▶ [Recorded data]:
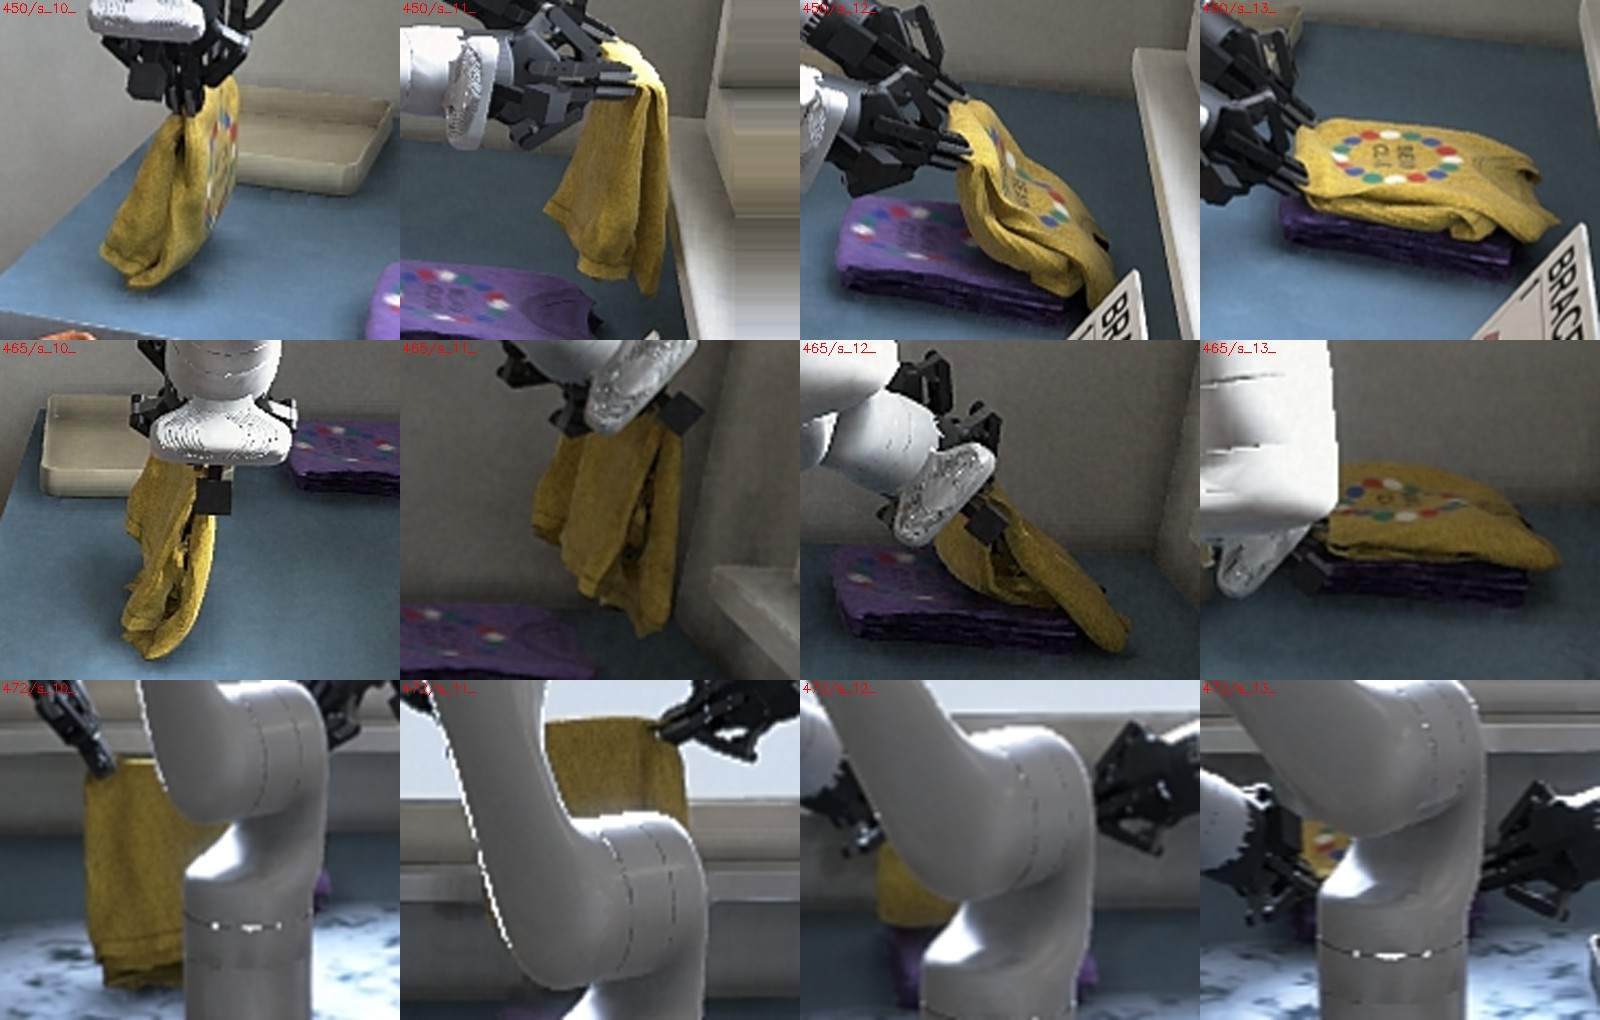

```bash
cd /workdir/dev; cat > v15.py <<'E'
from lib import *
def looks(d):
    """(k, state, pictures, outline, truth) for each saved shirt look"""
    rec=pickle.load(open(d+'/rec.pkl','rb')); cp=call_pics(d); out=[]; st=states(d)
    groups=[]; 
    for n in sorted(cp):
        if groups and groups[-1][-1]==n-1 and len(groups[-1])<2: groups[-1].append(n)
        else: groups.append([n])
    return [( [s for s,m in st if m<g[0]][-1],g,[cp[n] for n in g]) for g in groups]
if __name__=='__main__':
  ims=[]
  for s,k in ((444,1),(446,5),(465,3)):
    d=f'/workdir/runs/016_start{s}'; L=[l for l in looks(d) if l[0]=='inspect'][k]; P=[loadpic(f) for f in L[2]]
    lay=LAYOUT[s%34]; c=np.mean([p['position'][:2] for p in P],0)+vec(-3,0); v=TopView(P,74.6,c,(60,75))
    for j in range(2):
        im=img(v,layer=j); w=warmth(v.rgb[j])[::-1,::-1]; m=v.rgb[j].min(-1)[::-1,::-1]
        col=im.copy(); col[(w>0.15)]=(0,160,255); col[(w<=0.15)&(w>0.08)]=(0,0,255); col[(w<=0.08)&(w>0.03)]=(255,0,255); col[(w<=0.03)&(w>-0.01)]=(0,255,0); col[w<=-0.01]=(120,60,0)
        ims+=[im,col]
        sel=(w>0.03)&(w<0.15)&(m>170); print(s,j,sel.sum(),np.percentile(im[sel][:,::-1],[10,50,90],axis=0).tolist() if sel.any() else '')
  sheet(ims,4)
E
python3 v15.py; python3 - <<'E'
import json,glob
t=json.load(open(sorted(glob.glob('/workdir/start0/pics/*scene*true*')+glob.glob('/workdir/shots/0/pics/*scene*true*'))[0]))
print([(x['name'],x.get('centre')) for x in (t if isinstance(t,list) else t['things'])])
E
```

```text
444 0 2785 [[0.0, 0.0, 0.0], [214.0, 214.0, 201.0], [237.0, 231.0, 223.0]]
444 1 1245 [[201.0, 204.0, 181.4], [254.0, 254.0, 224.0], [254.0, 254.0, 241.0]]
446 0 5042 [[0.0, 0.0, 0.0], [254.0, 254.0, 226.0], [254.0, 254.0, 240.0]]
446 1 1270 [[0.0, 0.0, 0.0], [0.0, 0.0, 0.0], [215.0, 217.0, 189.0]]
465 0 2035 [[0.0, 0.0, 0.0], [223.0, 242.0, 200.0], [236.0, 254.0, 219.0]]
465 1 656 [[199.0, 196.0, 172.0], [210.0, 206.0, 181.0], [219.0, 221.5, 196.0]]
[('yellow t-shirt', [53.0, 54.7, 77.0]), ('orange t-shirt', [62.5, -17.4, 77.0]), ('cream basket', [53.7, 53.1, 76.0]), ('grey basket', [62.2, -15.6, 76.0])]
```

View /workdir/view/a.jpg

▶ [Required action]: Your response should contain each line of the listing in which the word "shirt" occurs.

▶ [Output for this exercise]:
    """(k, state, pictures, outline, truth) for each saved shirt look"""
[('yellow t-shirt', [53.0, 54.7, 77.0]), ('orange t-shirt', [62.5, -17.4, 77.0]), ('cream basket', [53.7, 53.1, 76.0]), ('grey basket', [62.2, -15.6, 76.0])]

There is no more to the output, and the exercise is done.